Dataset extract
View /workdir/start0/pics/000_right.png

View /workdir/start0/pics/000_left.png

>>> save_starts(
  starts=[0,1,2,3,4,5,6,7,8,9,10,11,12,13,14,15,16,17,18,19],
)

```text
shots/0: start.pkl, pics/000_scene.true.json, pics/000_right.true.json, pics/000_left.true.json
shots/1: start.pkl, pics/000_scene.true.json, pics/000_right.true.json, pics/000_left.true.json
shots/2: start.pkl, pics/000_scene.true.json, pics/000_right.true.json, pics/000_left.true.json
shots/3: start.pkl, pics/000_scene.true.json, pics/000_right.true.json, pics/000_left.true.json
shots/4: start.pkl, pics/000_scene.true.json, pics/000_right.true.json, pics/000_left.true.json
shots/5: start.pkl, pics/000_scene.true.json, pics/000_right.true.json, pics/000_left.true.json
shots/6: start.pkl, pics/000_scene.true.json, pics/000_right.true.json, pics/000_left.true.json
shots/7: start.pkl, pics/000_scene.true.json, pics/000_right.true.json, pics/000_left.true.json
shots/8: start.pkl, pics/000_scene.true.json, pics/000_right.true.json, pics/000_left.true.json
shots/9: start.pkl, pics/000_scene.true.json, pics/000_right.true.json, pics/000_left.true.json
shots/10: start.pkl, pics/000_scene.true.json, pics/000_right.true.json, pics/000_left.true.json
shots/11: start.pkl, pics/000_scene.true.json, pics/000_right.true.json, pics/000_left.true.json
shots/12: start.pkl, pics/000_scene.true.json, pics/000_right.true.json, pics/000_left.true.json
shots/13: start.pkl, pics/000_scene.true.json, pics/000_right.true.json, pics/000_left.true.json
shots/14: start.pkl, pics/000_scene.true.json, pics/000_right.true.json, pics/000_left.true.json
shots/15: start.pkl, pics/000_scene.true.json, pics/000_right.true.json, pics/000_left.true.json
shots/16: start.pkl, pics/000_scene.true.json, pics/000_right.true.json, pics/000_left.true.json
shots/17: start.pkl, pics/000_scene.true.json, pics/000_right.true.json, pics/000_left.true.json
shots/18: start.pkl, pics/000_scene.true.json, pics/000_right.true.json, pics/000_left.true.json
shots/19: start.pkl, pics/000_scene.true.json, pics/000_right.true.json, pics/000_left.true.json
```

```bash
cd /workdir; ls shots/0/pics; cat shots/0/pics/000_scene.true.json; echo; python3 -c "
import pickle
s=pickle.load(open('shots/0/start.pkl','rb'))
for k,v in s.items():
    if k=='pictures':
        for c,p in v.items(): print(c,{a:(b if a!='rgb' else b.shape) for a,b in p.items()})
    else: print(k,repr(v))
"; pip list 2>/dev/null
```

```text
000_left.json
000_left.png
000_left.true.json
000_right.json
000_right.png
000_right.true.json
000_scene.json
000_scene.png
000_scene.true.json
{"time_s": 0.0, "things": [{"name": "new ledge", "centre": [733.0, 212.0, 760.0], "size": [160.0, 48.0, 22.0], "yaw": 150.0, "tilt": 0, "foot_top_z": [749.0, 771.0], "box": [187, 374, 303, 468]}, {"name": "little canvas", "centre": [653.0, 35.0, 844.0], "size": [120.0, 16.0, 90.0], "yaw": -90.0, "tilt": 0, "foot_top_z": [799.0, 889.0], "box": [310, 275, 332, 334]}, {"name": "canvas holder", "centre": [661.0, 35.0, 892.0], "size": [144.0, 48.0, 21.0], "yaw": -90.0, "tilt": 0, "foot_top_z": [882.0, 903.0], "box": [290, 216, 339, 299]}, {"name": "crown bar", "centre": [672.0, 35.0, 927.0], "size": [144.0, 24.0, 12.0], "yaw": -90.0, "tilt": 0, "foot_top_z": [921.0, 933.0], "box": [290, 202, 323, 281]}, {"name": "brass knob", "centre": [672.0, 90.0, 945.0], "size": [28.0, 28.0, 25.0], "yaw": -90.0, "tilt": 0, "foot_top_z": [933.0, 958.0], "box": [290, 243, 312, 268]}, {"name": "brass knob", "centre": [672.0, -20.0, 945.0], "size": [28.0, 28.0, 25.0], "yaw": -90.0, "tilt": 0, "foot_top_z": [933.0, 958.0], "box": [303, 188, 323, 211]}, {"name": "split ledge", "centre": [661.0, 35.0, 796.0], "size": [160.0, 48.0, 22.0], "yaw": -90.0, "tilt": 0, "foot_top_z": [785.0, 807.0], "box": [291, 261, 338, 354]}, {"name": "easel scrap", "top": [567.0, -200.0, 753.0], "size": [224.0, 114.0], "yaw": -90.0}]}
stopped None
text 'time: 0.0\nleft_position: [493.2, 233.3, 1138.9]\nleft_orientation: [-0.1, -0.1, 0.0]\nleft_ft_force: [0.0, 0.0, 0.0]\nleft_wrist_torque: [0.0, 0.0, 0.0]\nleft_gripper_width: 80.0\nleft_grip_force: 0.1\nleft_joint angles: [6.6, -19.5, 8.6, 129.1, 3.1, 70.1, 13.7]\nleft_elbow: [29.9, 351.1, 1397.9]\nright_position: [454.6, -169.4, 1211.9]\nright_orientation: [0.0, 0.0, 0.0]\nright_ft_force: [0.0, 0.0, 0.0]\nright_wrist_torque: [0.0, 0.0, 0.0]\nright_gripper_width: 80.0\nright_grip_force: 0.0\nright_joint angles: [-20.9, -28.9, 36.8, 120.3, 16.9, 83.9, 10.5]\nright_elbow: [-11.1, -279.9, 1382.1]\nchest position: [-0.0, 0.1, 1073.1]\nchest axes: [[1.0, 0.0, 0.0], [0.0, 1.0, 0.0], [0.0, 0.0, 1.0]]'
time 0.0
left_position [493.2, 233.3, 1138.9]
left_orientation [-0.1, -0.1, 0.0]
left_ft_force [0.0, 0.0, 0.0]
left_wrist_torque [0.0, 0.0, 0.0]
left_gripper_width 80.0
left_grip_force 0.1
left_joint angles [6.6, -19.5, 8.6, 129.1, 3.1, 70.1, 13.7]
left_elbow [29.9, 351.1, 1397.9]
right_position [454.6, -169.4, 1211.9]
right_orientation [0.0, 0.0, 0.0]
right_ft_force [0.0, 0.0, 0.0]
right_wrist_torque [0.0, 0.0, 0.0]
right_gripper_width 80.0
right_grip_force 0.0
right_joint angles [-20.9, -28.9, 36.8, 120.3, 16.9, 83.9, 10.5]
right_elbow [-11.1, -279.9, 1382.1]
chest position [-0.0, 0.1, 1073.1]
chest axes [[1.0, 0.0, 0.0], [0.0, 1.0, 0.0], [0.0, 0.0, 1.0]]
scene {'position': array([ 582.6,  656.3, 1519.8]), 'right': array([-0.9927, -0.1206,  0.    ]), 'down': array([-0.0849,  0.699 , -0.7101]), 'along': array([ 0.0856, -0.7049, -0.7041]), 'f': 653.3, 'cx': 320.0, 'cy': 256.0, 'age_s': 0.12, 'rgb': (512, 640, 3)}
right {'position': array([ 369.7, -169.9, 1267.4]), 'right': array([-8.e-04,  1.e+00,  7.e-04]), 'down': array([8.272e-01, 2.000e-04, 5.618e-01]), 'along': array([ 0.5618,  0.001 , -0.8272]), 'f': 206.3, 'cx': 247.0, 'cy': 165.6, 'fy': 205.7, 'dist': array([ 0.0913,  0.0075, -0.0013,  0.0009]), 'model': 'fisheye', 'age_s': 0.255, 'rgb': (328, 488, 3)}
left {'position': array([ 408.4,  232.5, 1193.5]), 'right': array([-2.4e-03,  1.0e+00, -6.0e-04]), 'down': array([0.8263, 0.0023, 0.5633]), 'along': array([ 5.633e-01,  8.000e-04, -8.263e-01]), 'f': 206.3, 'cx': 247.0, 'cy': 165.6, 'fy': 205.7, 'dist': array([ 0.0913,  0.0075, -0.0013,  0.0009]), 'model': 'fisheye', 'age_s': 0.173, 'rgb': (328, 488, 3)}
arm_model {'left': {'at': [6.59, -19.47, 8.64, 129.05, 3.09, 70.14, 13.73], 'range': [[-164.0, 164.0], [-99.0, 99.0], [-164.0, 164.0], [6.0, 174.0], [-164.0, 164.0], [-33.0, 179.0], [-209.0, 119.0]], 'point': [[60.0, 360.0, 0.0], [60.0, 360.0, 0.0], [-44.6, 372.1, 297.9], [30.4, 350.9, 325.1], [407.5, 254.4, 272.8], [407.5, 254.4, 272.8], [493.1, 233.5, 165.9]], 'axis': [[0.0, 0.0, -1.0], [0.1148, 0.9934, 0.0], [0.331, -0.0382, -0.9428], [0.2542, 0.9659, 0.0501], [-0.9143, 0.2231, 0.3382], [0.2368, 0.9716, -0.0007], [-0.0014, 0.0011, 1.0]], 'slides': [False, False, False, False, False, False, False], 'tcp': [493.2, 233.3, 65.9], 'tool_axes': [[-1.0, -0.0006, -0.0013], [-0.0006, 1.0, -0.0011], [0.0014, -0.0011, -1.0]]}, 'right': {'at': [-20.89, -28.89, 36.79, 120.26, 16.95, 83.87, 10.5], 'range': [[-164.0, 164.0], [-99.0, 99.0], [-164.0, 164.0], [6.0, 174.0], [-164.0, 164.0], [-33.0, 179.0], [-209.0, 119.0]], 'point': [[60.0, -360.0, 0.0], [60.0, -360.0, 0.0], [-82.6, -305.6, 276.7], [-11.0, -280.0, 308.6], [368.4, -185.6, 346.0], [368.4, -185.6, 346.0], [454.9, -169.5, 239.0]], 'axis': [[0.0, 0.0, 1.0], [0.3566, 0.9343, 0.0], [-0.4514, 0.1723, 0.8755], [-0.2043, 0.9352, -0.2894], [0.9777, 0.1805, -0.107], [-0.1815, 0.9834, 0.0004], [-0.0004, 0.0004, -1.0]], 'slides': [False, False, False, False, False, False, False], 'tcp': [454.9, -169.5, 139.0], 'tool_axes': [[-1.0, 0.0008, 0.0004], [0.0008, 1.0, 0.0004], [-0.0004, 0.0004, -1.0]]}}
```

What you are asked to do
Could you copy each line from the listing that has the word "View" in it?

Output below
View /workdir/start0/pics/000_right.png
View /workdir/start0/pics/000_left.png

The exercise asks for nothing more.